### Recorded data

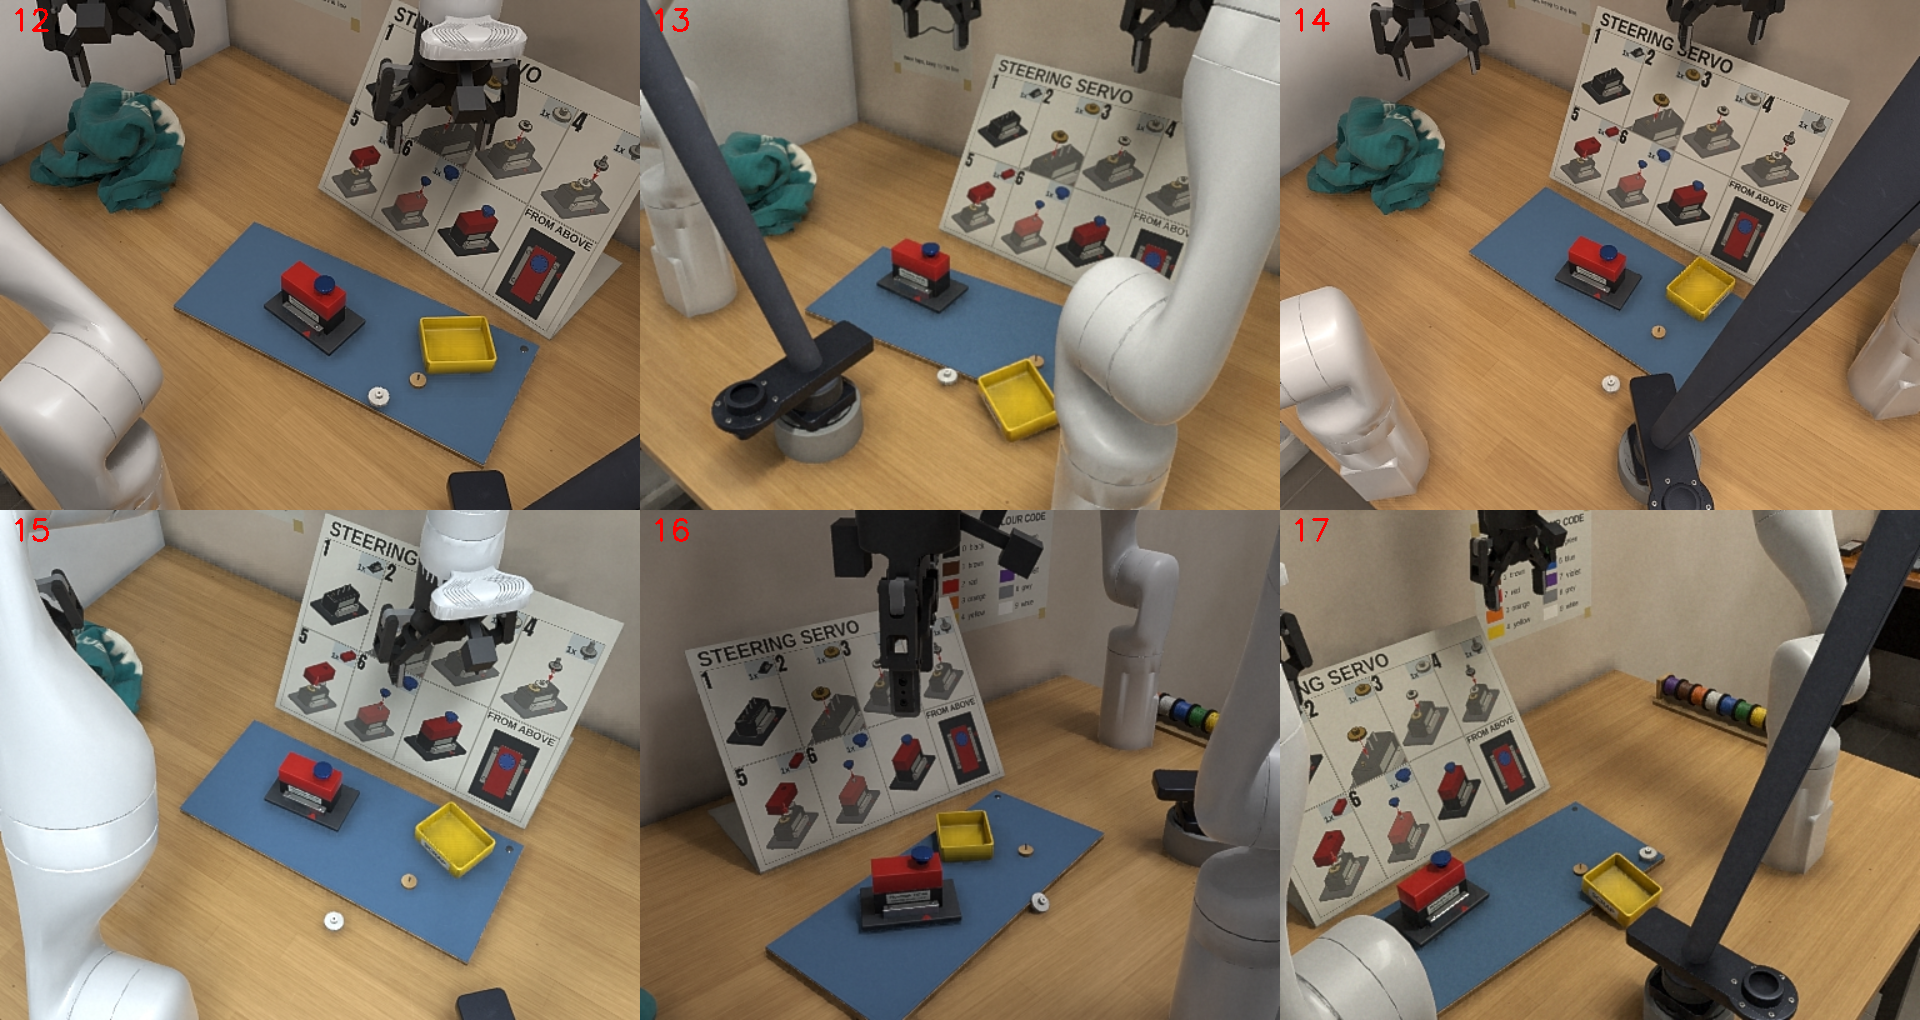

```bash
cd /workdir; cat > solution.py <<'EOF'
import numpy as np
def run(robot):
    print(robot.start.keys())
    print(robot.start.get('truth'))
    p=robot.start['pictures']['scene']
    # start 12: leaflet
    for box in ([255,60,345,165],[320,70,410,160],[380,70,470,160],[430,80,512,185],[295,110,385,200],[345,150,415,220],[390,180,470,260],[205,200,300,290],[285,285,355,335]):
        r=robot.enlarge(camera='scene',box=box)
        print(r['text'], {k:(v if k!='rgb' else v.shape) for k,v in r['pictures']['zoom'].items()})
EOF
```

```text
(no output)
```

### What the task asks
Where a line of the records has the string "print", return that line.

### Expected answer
    print(robot.start.keys())
    print(robot.start.get('truth'))
        print(r['text'], {k:(v if k!='rgb' else v.shape) for k,v in r['pictures']['zoom'].items()})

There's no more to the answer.